Sunday, May 20, 2007

What Can Friends and Family Do?

There are a lot of unknowns with Albinism, including for our friends and family. I hope this section will give you some tips on what to do. I plan to add to it whenever I come across new ideas:

As of this writing, Emerson is just starting to pay attention to faces. Many people think he doesn't like them or isn't social because he doesn't make the kind of eye contact that other babies do. He is a very social, lovable guy, but his strengths are listening rather than looking. In fact, we are finding that he listens intently when people talk, read outloud, sing, or when we play music. It's pretty funny actually how he will stop whatever he's doing and just listen with this look of intense concentration.

To help him, please put your face closer to his and introduce yourself. The more he can connect the sound of your voice with a close look at your face, the better he'll get at recognizing you. He'll also interact more as he sees your facial expressions.
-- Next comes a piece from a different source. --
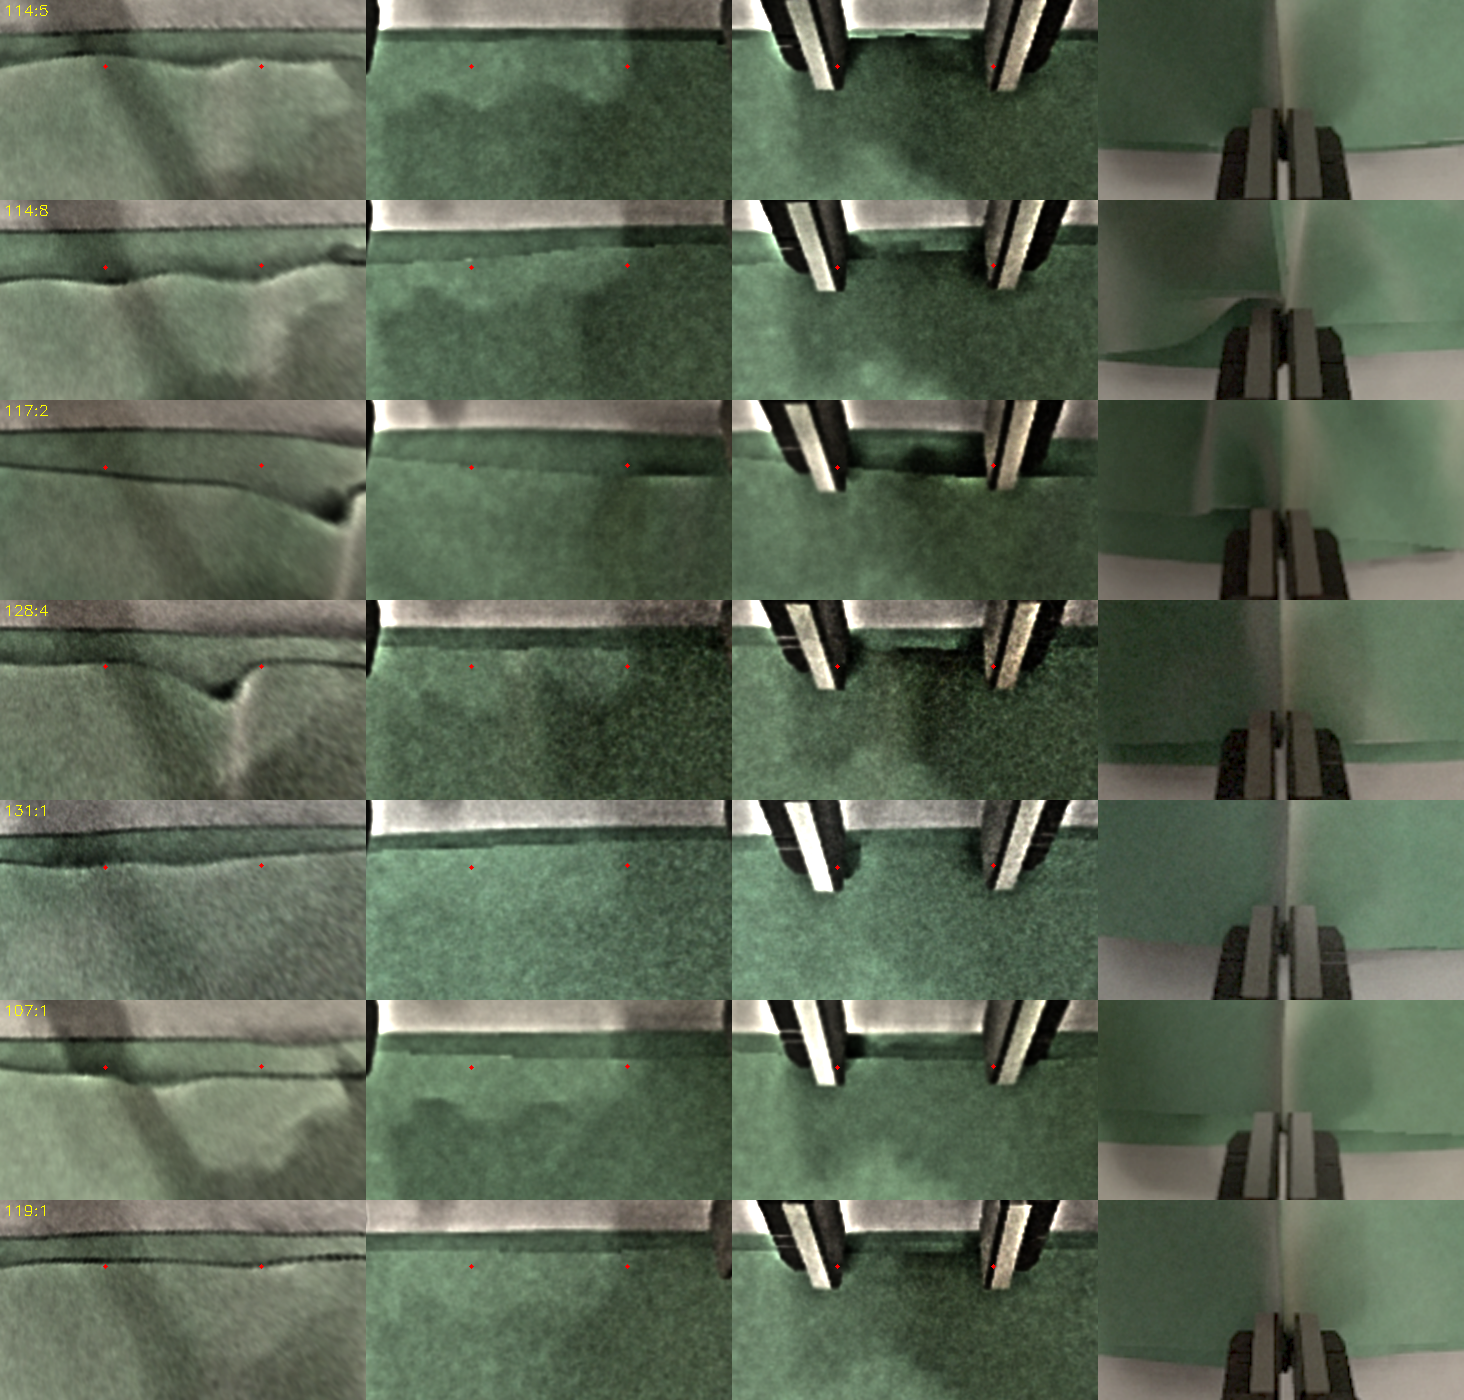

Our therapists have also recommended giving verbal cues to help him know what's happening. For example, tell him: "I'm going to pick you up" before doing it. It makes a lot of sense, although we are not completely disciplined in doing it ourselves!

Obviously the most important thing is to treat him as the completely normal, beautiful boy he is!

Toys and Games
In general, large, simple, high-contrast books and toys are more appealing to him. Of course, things with textures, lights, and sounds are perfect. (As paranoid parents, we are also trying to limit toys to non-toxic materials like wood and untreated fabric.)

Baby toys can be overloaded with sensory information (lots of details, patterns, etc.), but for children with visual impairments, less is often more.